I have gone all my years without seeing this movie, I knew about it and have seen small clips of the movie but never actually sat down to watch the entire thing. I had no interest to do so.

But two nights ago I finally saw the whole movie.

The whole time I just kept thinking, this is so unrealistic. Maybe that's why girls usually like these movies.

Except me, or anyone like me, who are more interested in watching a movie with something real. where the guy doesn't get the girl. Where the mother dies and it doesn't turn a life a whole 360 but still shows appreciation. Movies where it isn't focused on just "love".

I saw this with her actually. The person I've been "talking" to. I don't like that term... talking. There should be something better than using that word. I mean I can't actually say we're talking cause we're taking things slow but I guess I mean talking in the way that our intentions are to develop something eventually... like maybe eight months from now.

Eight months sounds like a good time frame to then start asking "what are we?" right?

Eight months allows a person to get to know another person, and figure out the things we like and may not like. It allows people to really develop a connection. Not just one of those connections where they're physically attracted to one another so a month later or less start dating. And I am in no way trying to judge those who do go that route, but I always believed that a true friendship should be developed first before going anywhere past that.

This girl who I'm whatever with, thinks just like me. We both want to go slow and develop that friendship first.

I especially want to take my time because I want to get it right with her. I tell people that my last relationship took me hurting the other person in order to get stronger, but I don't want that to happen with this girl. This one is different. And I know a lot of people say that, they always point out how "different" the new person they like is, but not for me, I genuinely believe this girl is different.
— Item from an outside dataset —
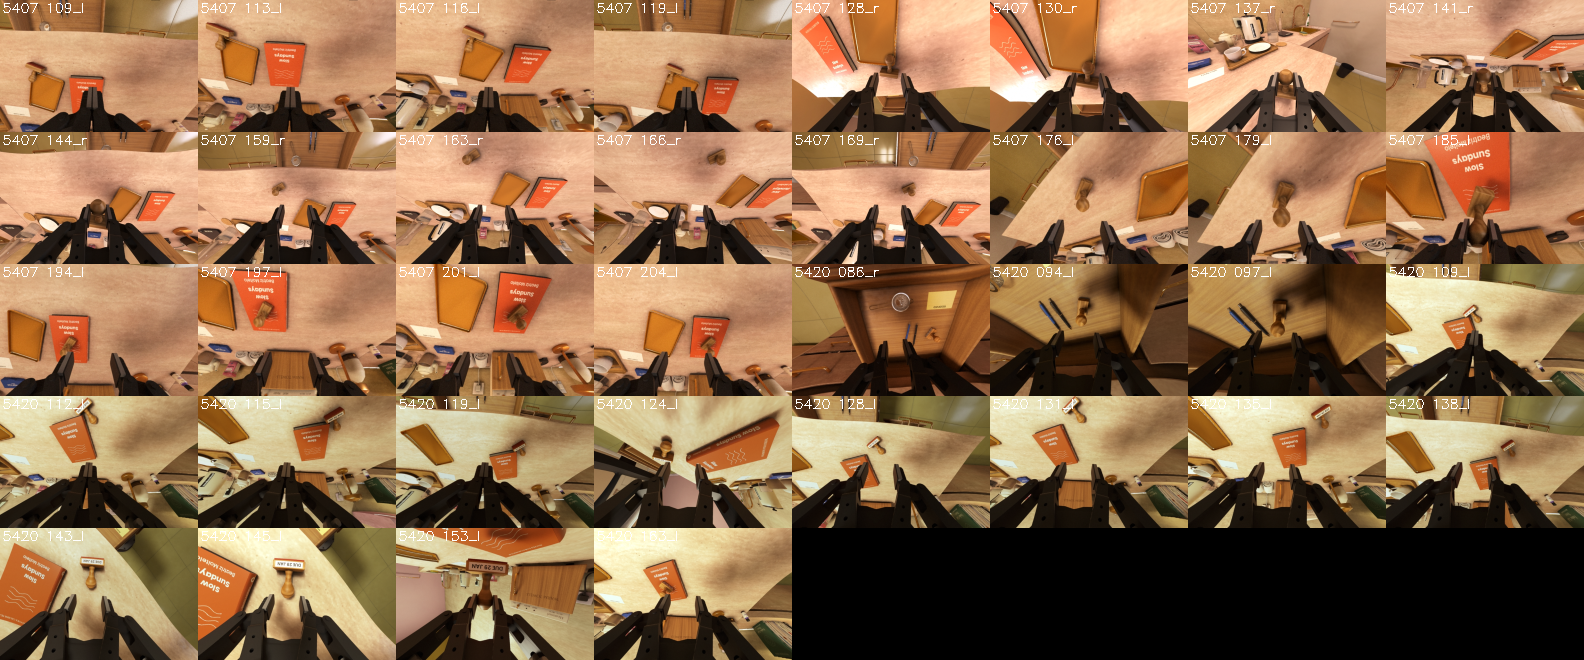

I look at her and I just want to know everything about her. I want to know how she thinks, and feels. I want to remember the softness in her voice, and the faces she makes when she's confused, sad, happy, or upset. I want to know what she believes in, who she believes in. Or what makes her laugh, what makes her cry. I want to know if she believes in me. If she thinks about the things I think about.

Above all, as weird as it sounds, I want to know what her soul craves.